Die richtigen Vorhänge und Beleuchtung

Der Schlafrhythmus von Babys hat selten etwas mit dem regulären Tagesablauf zu tun. Deshalb sind Verdunkelungsvorhänge oder Rollos eine gute Idee. So hat es dein Baby egal zu welcher Tageszeit schön dunkel und kann unbeschwert schlafen. Wenn du nachts nur kurz zum Stillen ins Babyzimmer kommst, reicht auch ein sanftes Stilllicht oder eine Salzkristalllampe.

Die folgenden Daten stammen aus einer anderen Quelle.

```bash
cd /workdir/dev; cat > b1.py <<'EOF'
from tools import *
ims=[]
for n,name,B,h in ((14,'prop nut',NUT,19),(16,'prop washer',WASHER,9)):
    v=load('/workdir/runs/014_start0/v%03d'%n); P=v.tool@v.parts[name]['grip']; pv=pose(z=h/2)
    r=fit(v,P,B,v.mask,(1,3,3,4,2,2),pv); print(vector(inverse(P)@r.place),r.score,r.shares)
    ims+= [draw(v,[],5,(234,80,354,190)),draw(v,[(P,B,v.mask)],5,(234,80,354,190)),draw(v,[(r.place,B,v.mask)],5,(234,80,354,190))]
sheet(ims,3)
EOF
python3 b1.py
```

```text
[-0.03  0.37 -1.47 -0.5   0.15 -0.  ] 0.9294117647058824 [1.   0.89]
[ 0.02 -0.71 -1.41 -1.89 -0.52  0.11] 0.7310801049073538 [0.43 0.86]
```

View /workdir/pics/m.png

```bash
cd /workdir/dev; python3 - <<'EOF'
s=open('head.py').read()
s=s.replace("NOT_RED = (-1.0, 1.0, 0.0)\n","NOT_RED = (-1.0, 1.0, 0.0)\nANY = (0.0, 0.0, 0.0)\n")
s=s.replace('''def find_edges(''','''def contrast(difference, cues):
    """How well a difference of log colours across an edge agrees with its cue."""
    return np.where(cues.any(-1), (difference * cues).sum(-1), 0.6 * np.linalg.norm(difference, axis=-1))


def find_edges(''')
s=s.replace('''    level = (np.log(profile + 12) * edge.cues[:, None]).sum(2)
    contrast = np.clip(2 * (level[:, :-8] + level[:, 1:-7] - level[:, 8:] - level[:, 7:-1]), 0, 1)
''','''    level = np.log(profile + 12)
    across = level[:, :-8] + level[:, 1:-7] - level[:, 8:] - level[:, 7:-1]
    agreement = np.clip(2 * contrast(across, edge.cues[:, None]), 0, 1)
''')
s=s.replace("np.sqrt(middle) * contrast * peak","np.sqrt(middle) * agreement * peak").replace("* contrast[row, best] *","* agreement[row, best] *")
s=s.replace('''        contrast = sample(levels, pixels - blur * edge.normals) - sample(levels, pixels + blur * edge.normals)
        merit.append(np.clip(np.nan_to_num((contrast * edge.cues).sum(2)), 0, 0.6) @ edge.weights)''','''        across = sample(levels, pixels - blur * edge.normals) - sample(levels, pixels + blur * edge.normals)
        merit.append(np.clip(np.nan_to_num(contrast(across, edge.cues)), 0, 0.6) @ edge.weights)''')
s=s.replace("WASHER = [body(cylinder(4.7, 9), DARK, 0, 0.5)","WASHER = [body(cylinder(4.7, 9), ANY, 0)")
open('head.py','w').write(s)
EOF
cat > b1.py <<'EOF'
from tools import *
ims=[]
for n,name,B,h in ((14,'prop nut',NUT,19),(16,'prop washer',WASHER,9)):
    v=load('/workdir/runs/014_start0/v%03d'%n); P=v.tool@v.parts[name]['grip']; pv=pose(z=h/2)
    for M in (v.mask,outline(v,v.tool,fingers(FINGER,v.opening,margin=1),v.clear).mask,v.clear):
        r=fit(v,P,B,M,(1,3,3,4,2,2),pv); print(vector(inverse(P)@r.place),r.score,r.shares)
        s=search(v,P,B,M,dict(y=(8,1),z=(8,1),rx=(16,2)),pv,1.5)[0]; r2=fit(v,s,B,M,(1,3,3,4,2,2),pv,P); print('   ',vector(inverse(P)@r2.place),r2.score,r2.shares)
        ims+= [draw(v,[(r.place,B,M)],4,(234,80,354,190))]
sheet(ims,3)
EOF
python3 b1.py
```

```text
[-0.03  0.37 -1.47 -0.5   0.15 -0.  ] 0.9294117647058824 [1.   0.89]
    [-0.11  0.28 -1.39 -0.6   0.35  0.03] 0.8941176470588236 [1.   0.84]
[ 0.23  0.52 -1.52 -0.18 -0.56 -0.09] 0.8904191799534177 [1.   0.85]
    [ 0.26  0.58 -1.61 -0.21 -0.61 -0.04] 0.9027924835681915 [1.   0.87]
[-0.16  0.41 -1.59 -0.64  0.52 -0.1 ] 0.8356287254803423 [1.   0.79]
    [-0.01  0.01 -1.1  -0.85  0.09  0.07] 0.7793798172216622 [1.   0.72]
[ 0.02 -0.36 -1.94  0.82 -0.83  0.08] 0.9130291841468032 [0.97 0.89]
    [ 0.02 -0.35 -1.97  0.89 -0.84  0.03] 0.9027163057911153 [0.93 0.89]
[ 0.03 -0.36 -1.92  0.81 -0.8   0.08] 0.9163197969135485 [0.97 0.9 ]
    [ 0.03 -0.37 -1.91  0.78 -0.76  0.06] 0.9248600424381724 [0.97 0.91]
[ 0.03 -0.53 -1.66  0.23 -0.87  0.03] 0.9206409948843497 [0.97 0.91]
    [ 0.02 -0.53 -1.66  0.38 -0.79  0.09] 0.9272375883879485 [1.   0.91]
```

Stubenwagen, Moseskorb oder Babynest?

Ein Stubenwagen oder auch ein Moseskorb ist besonders in den ersten Monaten sehr dankbar. Denn darin kannst du dein Kind überall in der Wohnung mitnehmen und es kann ungestört schlafen. Füllst du den Stubenwagen oder den Moseskorb dann noch mit einem passenden Babynest, wird sich das Baby darin besonders geborgen fühlen.

Badewanne

Natürlich gibt es spezielle Babywannen, aber wenn du einen Wäschekorb hast, reicht das am Anfang auch vollkommen aus.

Baby- bzw. Krabbeldecke

Der sicherste Platz, um dein Baby mal kurz abzulegen, ist auf dem Boden. Dort kann es nirgends runterkullern. Da Holzböden manchmal sehr kalt sind, ist eine wattierte Krabbeldecke von Anfang an eine gute Idee. Gerne kannst du auch eine oder zwei Decken übereinanderstapeln, um es deinem Baby so richtig gemütlich zu machen.